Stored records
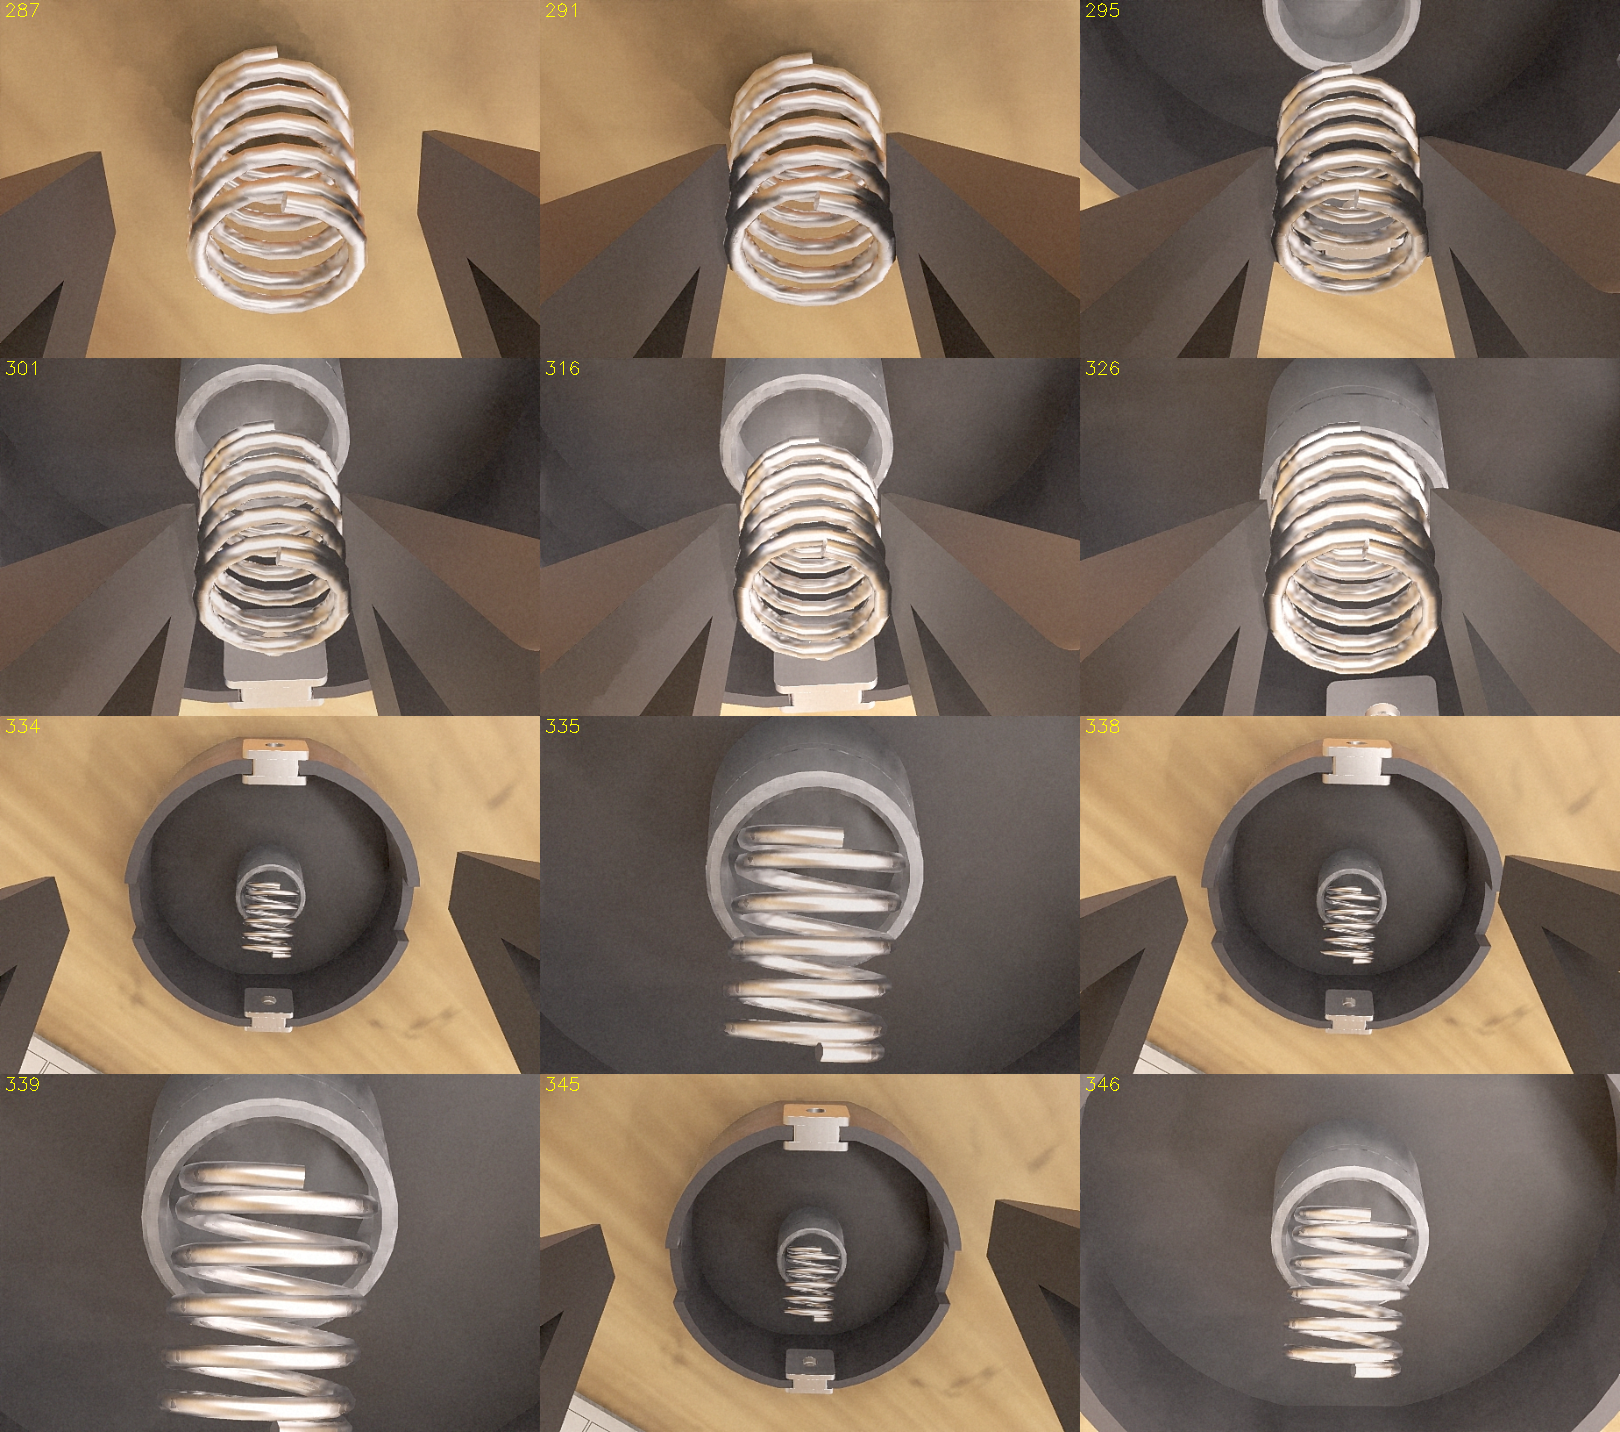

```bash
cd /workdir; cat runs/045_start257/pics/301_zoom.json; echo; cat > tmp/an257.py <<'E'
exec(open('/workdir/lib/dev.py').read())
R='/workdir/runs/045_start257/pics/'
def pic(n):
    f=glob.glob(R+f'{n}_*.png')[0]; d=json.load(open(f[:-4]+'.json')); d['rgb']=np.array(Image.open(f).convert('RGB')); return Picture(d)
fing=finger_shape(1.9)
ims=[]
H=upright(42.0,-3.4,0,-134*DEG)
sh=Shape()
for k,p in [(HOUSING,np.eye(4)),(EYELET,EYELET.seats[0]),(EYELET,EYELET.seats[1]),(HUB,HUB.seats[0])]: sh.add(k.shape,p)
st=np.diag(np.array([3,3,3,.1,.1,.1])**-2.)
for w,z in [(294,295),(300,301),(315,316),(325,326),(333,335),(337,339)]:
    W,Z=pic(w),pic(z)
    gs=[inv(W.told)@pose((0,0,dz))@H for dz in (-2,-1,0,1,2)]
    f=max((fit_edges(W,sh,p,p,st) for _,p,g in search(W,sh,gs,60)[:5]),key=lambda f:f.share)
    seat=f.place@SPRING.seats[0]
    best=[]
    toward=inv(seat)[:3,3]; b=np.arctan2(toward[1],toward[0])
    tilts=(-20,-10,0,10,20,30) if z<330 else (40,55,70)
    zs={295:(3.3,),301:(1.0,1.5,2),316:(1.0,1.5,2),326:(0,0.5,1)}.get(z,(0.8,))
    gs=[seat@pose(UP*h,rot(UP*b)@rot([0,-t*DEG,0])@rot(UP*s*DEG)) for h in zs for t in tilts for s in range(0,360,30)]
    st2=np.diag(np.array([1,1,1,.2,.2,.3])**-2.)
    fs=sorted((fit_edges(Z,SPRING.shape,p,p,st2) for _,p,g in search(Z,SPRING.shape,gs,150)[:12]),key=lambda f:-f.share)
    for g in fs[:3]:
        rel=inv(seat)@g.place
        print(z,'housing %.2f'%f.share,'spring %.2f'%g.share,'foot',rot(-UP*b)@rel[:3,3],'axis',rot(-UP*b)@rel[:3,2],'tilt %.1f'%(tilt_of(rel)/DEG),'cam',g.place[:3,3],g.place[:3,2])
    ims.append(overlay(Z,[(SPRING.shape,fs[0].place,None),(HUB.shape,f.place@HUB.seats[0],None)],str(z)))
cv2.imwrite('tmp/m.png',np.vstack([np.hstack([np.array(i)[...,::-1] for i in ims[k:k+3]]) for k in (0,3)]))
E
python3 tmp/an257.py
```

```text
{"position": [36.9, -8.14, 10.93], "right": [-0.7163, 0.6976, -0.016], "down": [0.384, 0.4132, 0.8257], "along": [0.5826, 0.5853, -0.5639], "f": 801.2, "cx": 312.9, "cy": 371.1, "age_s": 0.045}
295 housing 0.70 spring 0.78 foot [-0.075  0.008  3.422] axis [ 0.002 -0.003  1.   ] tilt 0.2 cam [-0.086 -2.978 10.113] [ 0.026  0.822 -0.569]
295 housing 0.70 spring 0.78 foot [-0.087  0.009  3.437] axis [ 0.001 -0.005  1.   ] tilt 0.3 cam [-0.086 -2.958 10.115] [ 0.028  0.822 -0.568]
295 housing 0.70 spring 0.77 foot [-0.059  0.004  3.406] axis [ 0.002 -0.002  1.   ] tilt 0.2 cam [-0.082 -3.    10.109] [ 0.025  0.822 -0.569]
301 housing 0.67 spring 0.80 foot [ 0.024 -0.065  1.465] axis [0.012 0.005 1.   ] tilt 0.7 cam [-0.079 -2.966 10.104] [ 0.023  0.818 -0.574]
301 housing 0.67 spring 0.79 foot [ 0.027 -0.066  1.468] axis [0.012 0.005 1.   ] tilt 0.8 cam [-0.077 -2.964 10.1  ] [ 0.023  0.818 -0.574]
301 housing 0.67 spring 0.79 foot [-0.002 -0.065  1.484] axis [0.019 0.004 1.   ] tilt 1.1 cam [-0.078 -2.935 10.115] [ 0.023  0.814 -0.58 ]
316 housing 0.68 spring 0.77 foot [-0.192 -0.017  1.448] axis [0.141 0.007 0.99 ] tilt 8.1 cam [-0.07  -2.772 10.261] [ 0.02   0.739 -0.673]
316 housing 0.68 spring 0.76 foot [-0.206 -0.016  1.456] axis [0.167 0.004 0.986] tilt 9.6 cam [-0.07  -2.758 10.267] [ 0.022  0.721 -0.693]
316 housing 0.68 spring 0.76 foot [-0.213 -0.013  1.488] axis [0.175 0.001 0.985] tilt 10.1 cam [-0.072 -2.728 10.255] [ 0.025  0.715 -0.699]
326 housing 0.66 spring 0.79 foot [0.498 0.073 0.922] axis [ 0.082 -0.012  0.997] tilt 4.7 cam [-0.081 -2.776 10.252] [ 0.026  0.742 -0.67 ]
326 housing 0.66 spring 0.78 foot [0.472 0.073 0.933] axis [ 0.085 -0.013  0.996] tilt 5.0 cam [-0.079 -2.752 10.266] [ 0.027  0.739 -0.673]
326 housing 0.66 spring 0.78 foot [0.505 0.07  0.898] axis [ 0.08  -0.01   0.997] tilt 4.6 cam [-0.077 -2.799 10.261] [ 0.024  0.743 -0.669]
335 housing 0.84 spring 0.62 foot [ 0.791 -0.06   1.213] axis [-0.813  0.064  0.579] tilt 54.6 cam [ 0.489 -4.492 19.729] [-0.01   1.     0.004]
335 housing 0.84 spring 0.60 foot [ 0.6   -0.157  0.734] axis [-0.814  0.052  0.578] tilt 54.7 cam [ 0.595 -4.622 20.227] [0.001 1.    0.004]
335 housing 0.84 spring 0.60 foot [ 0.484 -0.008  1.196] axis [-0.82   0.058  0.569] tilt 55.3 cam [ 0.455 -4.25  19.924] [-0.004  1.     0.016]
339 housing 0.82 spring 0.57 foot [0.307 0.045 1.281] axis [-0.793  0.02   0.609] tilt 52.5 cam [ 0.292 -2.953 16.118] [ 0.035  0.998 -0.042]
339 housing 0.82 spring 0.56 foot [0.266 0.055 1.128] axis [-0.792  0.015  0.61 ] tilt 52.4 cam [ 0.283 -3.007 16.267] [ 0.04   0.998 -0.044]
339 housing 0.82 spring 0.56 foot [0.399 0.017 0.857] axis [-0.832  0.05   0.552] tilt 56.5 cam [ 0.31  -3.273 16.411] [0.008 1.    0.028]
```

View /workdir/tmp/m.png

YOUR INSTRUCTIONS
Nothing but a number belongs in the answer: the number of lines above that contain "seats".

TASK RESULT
3